During the last decade or so, many scholars have only considered the influence of filler particles on the mechanical properties alone.^14,15 However, the type of filler in the composite formulation exerts a direct impact on the thermal degradation behavior of PVC.¹⁶ In particular, filters play a crucial role in the processing temperature conditions of the composite through extrusion, injection, and compression, which may deteriorate or improve the thermal stability of the final material. The presence of fillers can improve or reduce its thermal stability.^17,18 CGFS is composed of various metal oxides and is similar in chemical composition to fly ash from power plant combustion, so a similar effect on the mechanism of PVC thermal degradation is expected.

In order to optimize the utilization of CGFS, the present work aims at studying composites based on PVC with CGFS fillers. It is noteworthy that a suitable filler preparation is a prerequisite for obtaining composites for processing and forming. For this purpose, the composites with different filler contents were prepared via the particle functionalization of CGFS by mechanical ball milling and chemical modification. Particular attention was paid to the influence of the modified CGFS content on the thermal stability and mechanical properties of the PVC composites. In addition, given that thermal degradation greatly impacts the temperature of PVC processing, a kinetic model has been used to elucidate the effects of CGFS addition on the degradation mechanism of the composites.

Experimental

Materials

PVC (SG-8) (intrinsic viscosity: 80 mL/g; number of impurity ions ≤16; particle size:200–250 μm; apparent density ≥0.53 g/mL; whiteness ≥80%; Beiyuan Chemical Group Co., Ltd (Shaanxi, China)). Dioctyl phthalate (>99.7%, Shandong Qilu Plasticizers Co., Ltd (Shanghai, China). Calcium and zinc heat stabilizers (HCZ-8767K, Hangzhou Wenhua Plastic Technology Co. Ltd (Zhejiang, China)). Liquid paraffin wax (Tianjin Bodi Chemical Co. Ltd (Tianjin, China)). (3-aminopropyl) triethoxy silane (KH-550, Nanjing Shuguang Chemical Co., Ltd (Jiangsu, China)). All other analytically pure reagents were purchased from Aladdin Chemical Reagent Co., Ltd (Shanghai, China).

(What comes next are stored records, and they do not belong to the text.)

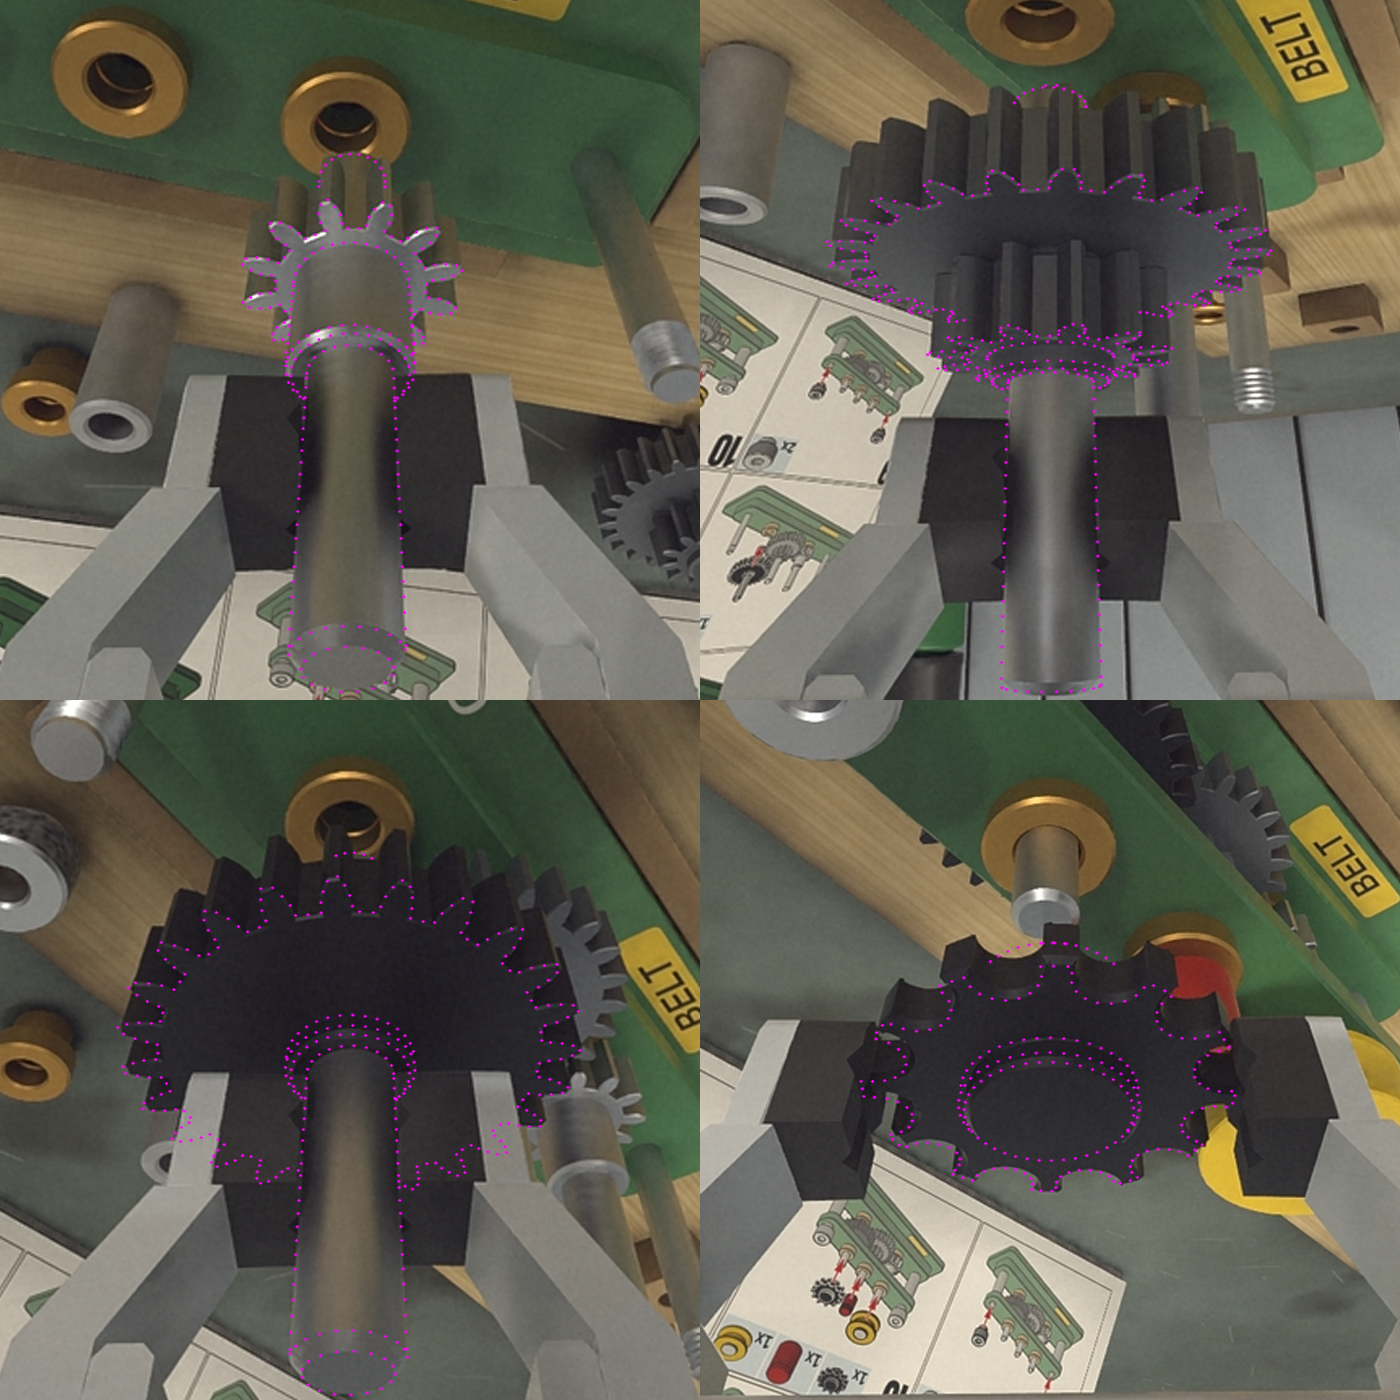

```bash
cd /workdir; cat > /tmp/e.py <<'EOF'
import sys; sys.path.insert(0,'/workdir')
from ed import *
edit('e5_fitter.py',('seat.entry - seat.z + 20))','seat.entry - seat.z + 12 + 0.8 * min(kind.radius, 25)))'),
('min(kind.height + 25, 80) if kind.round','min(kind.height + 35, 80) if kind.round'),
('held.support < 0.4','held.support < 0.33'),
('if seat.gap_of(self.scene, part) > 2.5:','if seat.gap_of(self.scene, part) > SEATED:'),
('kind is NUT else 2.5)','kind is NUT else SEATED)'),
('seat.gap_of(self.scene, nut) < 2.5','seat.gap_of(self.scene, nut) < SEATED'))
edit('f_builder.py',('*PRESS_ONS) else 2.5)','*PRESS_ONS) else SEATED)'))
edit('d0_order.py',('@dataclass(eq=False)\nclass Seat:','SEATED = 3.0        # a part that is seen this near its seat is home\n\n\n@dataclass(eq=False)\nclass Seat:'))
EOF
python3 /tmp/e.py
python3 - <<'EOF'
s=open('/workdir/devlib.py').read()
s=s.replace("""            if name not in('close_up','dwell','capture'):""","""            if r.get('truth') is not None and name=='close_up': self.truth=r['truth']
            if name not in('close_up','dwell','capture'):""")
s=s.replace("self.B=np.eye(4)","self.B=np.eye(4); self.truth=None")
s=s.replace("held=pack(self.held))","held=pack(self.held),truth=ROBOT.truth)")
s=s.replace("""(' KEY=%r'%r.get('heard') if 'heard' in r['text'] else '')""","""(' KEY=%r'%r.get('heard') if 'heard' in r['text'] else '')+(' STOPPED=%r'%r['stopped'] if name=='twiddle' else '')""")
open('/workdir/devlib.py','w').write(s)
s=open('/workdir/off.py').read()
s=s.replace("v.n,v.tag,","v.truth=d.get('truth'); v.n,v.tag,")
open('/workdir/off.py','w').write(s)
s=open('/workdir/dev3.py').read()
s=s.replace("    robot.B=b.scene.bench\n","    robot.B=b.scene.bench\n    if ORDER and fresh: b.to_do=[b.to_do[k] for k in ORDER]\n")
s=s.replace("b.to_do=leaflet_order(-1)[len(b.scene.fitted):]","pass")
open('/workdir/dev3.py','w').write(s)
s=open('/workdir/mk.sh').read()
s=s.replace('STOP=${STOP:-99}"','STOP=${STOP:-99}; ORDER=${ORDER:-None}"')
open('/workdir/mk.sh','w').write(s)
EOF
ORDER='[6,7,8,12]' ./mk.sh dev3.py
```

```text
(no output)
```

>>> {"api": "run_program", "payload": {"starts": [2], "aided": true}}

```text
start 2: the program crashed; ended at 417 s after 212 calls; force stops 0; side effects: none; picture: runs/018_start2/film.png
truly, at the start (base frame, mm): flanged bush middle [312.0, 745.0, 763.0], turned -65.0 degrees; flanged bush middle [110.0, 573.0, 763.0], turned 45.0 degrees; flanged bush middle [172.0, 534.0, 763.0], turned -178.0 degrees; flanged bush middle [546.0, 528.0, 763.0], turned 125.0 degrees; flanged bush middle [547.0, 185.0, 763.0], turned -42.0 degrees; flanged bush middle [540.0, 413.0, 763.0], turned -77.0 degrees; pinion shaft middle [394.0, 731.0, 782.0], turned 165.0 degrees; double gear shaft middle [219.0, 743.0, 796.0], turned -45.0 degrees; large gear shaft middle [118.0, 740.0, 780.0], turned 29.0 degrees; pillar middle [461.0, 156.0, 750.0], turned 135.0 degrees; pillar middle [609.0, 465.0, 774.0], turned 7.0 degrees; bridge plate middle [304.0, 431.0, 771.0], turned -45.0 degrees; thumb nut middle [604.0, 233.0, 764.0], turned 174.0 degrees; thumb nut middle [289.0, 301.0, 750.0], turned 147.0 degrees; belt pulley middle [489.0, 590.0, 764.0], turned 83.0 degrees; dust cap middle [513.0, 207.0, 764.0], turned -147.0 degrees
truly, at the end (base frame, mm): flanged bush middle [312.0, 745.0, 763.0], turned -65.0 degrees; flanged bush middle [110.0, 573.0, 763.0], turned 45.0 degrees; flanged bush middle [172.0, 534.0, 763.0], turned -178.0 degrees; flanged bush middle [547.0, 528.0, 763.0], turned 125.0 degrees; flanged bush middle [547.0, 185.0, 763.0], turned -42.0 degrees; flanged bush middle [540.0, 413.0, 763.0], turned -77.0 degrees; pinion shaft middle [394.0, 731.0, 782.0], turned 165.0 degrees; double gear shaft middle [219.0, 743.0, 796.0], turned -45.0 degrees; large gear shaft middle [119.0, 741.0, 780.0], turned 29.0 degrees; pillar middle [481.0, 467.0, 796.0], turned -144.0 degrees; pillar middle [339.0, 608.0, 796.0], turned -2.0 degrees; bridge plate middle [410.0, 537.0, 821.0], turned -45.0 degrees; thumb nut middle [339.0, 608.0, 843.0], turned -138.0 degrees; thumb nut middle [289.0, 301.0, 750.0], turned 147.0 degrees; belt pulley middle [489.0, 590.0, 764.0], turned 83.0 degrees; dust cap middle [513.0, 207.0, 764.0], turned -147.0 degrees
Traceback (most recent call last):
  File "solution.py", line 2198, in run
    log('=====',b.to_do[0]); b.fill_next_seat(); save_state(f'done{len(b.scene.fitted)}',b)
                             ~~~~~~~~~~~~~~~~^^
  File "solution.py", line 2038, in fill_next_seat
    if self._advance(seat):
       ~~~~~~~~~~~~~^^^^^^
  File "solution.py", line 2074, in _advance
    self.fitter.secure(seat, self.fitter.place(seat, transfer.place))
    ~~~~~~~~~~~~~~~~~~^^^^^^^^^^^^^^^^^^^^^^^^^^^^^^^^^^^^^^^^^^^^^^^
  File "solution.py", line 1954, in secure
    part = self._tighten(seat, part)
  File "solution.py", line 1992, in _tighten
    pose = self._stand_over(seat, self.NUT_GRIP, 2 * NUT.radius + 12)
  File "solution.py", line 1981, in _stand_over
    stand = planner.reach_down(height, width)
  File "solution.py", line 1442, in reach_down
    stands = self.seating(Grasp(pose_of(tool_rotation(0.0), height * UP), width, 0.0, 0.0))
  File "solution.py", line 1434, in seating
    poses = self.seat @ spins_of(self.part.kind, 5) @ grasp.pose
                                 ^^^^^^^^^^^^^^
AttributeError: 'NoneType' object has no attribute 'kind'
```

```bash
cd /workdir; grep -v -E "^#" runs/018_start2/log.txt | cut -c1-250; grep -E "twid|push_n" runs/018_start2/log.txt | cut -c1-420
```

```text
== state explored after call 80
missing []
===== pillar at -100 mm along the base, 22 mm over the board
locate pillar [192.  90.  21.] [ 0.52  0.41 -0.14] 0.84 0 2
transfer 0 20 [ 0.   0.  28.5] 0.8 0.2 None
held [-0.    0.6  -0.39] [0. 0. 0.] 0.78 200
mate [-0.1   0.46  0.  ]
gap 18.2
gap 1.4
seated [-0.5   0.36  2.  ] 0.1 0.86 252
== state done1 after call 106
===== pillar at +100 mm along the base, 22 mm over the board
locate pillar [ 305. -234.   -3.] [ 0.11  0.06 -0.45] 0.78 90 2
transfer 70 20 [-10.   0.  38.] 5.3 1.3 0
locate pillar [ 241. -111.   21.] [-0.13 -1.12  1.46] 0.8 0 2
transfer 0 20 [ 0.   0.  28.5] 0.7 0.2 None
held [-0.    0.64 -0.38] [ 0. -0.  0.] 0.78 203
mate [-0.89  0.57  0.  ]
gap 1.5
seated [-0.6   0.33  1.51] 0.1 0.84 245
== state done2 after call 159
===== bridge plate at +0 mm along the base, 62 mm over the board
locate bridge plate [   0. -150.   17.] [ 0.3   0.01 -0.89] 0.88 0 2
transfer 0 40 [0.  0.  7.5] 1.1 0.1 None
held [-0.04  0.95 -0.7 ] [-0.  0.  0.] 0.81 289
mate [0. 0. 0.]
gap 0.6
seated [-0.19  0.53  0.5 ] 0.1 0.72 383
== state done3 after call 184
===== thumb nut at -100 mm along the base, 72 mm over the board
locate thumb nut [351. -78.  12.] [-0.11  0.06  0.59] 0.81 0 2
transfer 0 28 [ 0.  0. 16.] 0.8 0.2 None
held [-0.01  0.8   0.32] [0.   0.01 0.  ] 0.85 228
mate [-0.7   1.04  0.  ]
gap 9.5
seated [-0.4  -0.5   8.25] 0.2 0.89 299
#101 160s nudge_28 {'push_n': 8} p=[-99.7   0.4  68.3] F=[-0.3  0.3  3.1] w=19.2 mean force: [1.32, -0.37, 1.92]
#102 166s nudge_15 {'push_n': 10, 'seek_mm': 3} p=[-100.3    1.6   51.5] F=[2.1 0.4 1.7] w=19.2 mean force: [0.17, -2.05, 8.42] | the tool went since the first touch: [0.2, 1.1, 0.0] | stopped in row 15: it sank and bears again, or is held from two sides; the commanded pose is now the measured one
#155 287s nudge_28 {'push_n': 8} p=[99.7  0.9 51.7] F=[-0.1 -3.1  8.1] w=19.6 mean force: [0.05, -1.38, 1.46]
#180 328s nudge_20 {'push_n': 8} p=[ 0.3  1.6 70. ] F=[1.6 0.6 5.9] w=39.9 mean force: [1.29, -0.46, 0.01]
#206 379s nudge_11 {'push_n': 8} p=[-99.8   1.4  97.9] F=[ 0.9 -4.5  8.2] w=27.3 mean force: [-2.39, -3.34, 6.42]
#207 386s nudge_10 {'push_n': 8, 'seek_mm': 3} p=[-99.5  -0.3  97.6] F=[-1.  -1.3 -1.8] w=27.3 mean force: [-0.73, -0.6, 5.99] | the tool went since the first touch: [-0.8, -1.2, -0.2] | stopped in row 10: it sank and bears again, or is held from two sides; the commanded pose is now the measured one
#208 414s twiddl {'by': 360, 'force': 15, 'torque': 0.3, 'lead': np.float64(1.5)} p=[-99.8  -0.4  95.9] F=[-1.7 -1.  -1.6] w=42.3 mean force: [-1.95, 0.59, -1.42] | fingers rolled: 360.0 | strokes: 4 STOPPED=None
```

CGFS was taken from Anqing shall gasifier, and its chemical composition determined by XRF analysis is shown in Table 1.

Table 1.

Chemical composition of CGFS (wt.%).

Sample	SiO₂	Al₂O₃	Fe₂O₃	CaO	MgO	K₂O	Na₂O	P₂O₅	TiO₂	MnO₂
CGFS	36.05	16.19	18.33	14.32	5.13	0.98	3.43	0.39	0.63	0.29

Surface modification of CGFS

CGFS was ball-milled for 60 min using a planetary ball mill and then sieved through in a 100 mesh sieve to obtained a fine powder. The powder was then treated with a (3-aminopropyl)triethoxysilane solution. Deionized water and anhydrous ethanol were mixed in a ratio of 1:3 (v/v) to obtain 100 mL of the solution, and a small amount of hydrochloric acid was added dropwise to obtain a pH of 3–4. In the obtained solution, 10% silane was dissolved and mixed thoroughly for 30 min so that all components were homogeneously dispersed. Then, 100 g of CGFS were introduced into the silane solution and thoroughly stirred for 15 min. The resulting slurry was dried in an electric fan dryer at 105°C for 12 h and lightly ground to obtain the modified CGFS.

Preparation of PVC/CGFS

The PVC/CGFS composites were prepared by melt blending in a mini conical twin screw extruder. The specific operation process was as follows. First, the PVC powder, CGFS and various additives were mixed in a high-speed mixer, with portions of CGFS added and recorded as CGFS-1 and so on. The specific test formulation is shown in Table 2. The extruder had three temperature control zones (feed zone, circulation zone, and metering zone) from inlet to the outlet, with corresponding temperatures of 160°C, 180°C, and 190°C, respectively. The main speed of the machine was 30 r/min, and the filling speed was 20 r/min. A micro injection molding machine was used to complete the production of standard sample by injecting strips at a closing time of 1 min, injection times 1 and 2 of 4 s and 20 s, and injection pressures 1 and 2 of 0.6 MPa and 0.2 MPa, respectively. The strips were annealed in an oven at 80°C for 2 h and then left at room temperature for 24 h. The entire process of this study, from CGFS modification to fabrication of standard strips, is summarized in Figure 1.

Table 2.

Formulation of PVC/CGFS composites.

Sample	PVC (g)	DOP (g)	Ca/Zn stearate (g)	Liquid paraffin (g)	CGFS (g)
CGFS-0	100	10	4	0.5	0
CGFS-1	100	10	4	0.5	5
CGFS-2	100	10	4	0.5	10
CGFS-3	100	10	4	0.5	15
CGFS-4	100	10	4	0.5	20
CGFS-5	100	10	4	0.5	25

Figure 1.

Flow chart of CGFS preparation.

Characterizations

XRF studies

The chemical composition of the CGFS samples was determined using an X-ray fluorescence spectrometer (ARL-980, ARL, Switzerland) with boric acid as the carrier, and the power and current during the measurements were set at 40 kV and 66 mA, respectively, and the temperature was controlled at (25 ± 2)°C.

XRD studies

An X-ray diffractometer (XD-3, Pu-Analysis General Instrument Co., Ltd. (Beijing, China)) with a Cu target was used. The working tube voltage and the current were 36 kV and 30 mA, respectively. The diffractograms were recorded within a 2θ scan range from 12° to 65° at a step size of 2 (°)/min.

Particle size studies

The particle sizes of the samples were determined using a laser particle size analyzer (BT-2003, Danyang Baxter Instruments Co., Ltd. (Jiangsu, China)). Prior to the experiments, 0.05 g of the sample to be measured was added to 2 mL of anhydrous ethanol. The blend was then stirred thoroughly and slowly added to the automatic recirculating injection system for subsequent analysis. The refractive index was controlled to be between 5% and 10%, and the measurements were repeated 3 times to obtain the average value.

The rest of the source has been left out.